Он целовал её лицо, гладил её тело, стараясь расстегнуть все попадавшие под пальцы пуговицы. Она смущённо засмеялась:

― Подожди. Так ничего не выйдет ― мы слишком не по-летнему одеты.

Она быстро встала и, едва слышно бросив «сейчас», исчезла в тёмном проёме, ведущем в соседнюю комнату. Было слышно, как она, нервно теребя ключ, открывала шифоньер и спешно выбрасывала на пол какие-то вещи. Вернувшись с ворохом постельного белья, она торопливо разбросала его по дивану, и быстро раздевшись, со словами «Боже, как здесь холодно» юркнула под одеяло:

― Ну, не стой же, как манекен! Я ведь просто околею…

Выйдя из оцепенения, Евгений так же быстро последовал её примеру. Постель оказалась холодной и слегка влажной, но Лена, ещё не остывшая после вальса, излучала тепло.

Обрывки детских воспоминаний, что-то более позднее, какие-то моменты недавней жизни за несколько секунд пронеслись в его голове и вместе со всем остальным миром канули в бездну, оставив в мыслях и ощущениях только её. С пространством и временем что-то случилось, и Евгению стало казаться, будто только сейчас он расчёсывал ей волосы, но она больше не посмотрела на него прищуренными глазами и ничего не спросила насмешливым тоном, и потому теперь всё было иначе. В этот момент Евгений уже не сомневался, что это была она, та самая синеглазая девочка в белом платьице с оборками.
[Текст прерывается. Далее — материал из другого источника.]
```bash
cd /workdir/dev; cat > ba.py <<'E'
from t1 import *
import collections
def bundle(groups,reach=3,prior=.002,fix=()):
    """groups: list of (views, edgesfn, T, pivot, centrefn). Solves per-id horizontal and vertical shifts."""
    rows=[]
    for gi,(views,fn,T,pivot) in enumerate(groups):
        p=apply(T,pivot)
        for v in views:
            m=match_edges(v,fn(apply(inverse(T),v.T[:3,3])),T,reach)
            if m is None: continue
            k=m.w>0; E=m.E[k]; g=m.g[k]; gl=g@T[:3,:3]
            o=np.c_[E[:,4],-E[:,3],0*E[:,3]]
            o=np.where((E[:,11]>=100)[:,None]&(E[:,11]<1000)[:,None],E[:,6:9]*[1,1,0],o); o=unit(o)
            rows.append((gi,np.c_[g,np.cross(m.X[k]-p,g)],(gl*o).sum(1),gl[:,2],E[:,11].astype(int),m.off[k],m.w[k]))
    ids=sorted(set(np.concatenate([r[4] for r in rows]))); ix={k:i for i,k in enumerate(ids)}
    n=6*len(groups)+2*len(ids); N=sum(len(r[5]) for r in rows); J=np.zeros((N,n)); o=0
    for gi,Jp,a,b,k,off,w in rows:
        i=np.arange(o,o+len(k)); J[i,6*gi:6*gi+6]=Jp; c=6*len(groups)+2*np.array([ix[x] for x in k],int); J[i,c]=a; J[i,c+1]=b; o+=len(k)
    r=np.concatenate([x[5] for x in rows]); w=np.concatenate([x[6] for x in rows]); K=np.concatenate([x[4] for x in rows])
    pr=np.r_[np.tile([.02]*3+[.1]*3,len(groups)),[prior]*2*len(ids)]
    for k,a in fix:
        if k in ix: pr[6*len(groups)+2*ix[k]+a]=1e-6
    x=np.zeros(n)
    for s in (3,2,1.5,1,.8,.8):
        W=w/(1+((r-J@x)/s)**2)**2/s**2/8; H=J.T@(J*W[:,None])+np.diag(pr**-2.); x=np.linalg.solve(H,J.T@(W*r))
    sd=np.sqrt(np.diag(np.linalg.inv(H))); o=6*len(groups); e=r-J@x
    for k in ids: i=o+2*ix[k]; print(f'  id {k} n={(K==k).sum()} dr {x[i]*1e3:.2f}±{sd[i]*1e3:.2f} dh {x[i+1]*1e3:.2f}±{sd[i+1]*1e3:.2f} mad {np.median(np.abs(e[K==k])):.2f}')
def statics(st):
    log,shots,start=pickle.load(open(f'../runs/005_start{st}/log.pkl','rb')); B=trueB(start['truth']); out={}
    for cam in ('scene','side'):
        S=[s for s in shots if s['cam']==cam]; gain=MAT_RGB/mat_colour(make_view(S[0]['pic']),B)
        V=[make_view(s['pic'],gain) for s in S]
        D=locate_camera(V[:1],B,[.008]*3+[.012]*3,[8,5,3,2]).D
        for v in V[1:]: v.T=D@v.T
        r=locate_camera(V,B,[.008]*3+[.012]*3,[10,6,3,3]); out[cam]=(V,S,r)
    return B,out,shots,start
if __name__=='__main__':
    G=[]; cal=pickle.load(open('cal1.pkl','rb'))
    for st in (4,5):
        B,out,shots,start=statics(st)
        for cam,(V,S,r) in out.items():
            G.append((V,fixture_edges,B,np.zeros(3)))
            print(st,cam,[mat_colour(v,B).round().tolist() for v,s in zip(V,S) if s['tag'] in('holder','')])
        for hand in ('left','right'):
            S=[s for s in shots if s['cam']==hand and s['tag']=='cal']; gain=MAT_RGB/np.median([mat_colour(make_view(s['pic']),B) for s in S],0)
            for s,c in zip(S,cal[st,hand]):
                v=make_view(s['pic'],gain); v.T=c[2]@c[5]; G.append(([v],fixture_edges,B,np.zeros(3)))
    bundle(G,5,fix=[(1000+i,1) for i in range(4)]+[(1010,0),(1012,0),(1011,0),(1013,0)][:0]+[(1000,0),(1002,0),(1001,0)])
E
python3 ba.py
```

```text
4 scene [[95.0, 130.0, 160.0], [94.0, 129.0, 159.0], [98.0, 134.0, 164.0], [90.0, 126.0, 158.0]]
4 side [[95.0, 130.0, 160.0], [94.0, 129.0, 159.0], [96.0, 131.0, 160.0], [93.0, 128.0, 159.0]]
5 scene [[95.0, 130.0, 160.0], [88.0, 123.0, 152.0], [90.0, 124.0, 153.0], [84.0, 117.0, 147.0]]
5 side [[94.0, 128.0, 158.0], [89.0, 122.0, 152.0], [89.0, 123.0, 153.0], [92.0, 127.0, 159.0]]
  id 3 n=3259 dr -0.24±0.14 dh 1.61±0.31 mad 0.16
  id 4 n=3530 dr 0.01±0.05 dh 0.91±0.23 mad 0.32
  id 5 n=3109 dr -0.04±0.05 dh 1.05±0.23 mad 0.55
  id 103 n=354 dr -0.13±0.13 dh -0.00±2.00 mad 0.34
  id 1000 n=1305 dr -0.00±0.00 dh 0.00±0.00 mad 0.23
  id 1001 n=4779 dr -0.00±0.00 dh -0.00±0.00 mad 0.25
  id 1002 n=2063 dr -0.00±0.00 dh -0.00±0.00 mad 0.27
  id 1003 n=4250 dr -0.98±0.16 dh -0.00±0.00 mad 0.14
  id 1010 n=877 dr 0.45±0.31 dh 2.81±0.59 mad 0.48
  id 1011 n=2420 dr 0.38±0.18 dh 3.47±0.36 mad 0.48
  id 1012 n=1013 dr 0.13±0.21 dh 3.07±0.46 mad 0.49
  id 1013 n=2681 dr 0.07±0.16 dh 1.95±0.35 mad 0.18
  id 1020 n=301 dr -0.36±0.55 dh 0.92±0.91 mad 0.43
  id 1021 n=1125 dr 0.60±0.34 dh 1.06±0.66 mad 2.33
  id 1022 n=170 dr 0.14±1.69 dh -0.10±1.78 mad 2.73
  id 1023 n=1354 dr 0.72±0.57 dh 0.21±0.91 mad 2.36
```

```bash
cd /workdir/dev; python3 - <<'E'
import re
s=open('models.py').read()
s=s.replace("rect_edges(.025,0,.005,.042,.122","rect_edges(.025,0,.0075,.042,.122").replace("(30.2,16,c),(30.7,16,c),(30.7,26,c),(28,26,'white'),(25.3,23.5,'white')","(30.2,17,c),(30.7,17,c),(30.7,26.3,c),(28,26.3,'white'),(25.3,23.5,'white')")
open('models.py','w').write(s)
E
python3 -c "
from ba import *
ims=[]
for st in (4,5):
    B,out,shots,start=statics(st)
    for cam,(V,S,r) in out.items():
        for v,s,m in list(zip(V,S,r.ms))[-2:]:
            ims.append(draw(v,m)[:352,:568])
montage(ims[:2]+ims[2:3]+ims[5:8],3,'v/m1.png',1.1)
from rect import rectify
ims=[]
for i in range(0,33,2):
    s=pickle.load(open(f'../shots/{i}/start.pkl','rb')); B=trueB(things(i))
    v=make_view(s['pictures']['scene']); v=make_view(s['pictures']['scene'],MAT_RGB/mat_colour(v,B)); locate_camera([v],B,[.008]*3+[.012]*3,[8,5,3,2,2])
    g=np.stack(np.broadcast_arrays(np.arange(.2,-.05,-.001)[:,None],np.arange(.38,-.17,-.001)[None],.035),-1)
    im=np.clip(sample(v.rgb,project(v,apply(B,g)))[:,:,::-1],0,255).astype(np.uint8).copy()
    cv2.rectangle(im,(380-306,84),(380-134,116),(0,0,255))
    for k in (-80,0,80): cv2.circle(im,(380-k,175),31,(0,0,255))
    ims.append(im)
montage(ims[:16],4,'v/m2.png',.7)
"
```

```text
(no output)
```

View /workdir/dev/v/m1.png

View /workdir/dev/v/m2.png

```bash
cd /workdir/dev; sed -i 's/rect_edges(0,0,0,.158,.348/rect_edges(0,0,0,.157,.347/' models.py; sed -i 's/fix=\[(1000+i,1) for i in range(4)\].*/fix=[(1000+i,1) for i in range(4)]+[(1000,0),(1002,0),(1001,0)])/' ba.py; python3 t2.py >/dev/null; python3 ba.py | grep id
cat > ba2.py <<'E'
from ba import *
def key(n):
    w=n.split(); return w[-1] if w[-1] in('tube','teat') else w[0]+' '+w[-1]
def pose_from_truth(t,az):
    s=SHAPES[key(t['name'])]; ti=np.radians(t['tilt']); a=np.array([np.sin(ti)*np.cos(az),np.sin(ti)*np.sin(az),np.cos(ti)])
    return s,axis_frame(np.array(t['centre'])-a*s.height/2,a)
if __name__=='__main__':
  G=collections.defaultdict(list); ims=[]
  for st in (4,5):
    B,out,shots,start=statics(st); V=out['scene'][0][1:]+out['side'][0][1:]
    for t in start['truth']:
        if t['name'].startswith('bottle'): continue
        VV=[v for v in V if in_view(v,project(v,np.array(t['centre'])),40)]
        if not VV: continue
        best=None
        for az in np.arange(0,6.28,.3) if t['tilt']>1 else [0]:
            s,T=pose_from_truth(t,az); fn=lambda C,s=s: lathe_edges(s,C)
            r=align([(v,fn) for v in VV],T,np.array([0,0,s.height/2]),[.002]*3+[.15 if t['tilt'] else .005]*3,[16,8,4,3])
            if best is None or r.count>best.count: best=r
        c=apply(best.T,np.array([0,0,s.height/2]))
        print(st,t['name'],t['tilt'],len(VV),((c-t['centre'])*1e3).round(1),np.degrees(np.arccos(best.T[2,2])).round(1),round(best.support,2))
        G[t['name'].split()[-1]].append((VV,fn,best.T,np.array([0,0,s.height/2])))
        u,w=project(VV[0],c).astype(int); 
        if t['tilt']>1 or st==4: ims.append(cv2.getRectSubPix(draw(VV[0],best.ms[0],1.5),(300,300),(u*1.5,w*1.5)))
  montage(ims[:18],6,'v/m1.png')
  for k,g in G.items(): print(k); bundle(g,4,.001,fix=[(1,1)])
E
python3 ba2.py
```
И если бы она сейчас спросила его, как тогда, он ответил бы ей иначе. «Да, ― хотелось сказать ему. ― Мне понравилось. И я не отдам твою расчёску. Никогда!»

Но судьба решила по-иному. Они ещё долго встречались, но, в конце концов, всё же расстались. Первая любовь в большинстве случаев уходит, опалив сердца тех, кого коснулась. А в памяти Евгения Лена навсегда осталась кружащейся по комнате в неудержимом вальсе, который он про себя назвал лунным. А была ли это действительно та самая девочка из милых детских воспоминаний? Кто знает. Об этом Евгений никогда с ней не говорил, не желая разрушать чудесную иллюзию. Да и так ли это важно?